Everything is a function in $\lambda$ -Calculus but for the purposes of this post we will extend the core calculus with integers and basic integer operations. In a future post we will go into how integers can be represented as functions (for those unwilling to wait, check out Church Numerals).

Lets start with a sample expression:

$\lambda x . x+y$

This is called an abstraction. In this expression we call the x variable bound and the y variable free. There is one other operation called application. Application takes the form of:

$\lambda x . x+y [x := 3]$

$\lambda$ -Calculus evaluates expressions by simple substitution so the above expression simplifies to $3+y$ . One thing to note about this is that in the term $\lambda x . M$ where $M$ is another term, only free occurences of $x$ get replaced.

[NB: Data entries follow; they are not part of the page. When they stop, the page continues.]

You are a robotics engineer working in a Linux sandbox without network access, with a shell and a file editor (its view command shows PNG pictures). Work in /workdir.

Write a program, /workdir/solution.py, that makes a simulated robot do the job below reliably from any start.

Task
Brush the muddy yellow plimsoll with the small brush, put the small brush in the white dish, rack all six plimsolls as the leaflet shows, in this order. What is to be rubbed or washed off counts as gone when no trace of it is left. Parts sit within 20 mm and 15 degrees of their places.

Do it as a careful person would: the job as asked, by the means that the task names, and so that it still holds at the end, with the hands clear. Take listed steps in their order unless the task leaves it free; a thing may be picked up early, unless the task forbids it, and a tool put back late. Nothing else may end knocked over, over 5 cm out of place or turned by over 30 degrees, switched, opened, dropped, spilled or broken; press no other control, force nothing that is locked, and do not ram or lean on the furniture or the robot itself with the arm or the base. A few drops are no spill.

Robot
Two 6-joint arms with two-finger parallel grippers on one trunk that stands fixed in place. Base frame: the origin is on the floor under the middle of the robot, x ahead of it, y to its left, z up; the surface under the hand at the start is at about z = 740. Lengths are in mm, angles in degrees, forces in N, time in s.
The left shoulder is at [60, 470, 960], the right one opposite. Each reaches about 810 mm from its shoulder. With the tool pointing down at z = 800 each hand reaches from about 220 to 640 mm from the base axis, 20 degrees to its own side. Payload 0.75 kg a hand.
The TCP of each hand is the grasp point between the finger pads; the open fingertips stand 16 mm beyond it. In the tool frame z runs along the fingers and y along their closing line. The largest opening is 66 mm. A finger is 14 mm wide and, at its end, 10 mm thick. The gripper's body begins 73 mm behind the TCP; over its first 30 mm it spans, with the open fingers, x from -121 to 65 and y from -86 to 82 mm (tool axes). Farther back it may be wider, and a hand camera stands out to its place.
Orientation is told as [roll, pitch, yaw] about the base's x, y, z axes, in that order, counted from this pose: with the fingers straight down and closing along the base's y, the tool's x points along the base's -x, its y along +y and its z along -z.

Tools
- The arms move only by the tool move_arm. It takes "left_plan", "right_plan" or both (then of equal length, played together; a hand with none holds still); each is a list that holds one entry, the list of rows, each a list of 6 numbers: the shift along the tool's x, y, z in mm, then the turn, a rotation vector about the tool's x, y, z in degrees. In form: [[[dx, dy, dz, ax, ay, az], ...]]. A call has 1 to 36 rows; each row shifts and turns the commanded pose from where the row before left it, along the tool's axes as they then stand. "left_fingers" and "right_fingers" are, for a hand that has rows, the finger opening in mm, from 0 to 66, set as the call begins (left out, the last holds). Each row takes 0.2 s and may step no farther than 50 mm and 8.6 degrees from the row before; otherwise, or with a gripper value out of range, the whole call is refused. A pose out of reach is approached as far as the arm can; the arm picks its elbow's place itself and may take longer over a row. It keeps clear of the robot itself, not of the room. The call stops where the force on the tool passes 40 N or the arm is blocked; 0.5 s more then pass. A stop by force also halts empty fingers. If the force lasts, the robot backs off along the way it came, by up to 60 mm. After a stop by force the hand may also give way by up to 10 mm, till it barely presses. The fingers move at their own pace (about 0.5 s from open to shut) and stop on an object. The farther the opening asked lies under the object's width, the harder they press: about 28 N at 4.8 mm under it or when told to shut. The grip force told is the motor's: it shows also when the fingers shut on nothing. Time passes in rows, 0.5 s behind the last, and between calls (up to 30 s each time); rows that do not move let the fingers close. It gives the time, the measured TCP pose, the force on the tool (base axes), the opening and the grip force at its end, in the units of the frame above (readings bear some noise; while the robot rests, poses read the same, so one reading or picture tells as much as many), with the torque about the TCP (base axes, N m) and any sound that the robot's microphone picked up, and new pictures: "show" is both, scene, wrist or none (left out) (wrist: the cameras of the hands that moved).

$\lambda x . \lambda x . x+z [x := 3]$ therefore simplifies to $\lambda x . x+z$ .

All functions are functions of one variable

$\lambda$ -Calculus does not allow abstractions that take multiple arguments. Instead you write functions that return functions which take the next variable.

$\lambda x . \lambda y . x + y$

simplifying this with $x = 3, y = 4$ we get:

$\lambda x . \lambda y . x + y [x := 3][y := 4]$

$\lambda y . 3 + y [y := 4]$

$3 + 4$

$7$

For conciseness, $\lambda x . \lambda y . M$ can be written as $\lambda xy . M$ but it is important to remember that this is a function that takes the value for x and returns a new function.

The Y combinator

It may have occured to you that recursion cannot be implemented with a simple substitution model and there are no looping constructs. How can this be Turing Complete? Recursion can be simulated by using a function $Y$ such that $Yf \equiv f (Yf)$ (ie. a fixed-point function), assume for the moment that such a function $Y$ exists.

If you wanted to represent the factorial function with recursion you could do it as:

$\text{Factorial }x \equiv \text{ if } x == 0 \text{ then } 1 \text{ else } x * \text{ Factorial }(x-1)$

Since terms are not named, and recursion is impossible, we have to write a function that takes (Yf) as a parameter.

$\lambda f . \lambda x . \text{ if } x == 0 \text{ then } 1 \text{ else } x * f (x - 1)$

we’ll call this expression $\text{ Fact }$ for brevity.

Since: $Yf \equiv f (Yf)$

$Y \text{Fact} \equiv \lambda x . \text{ if } x == 0 \text{ then } 1 \text{ else } x * f (x - 1)$ and f is bound to $Y \text{Fact}$ giving us recursion!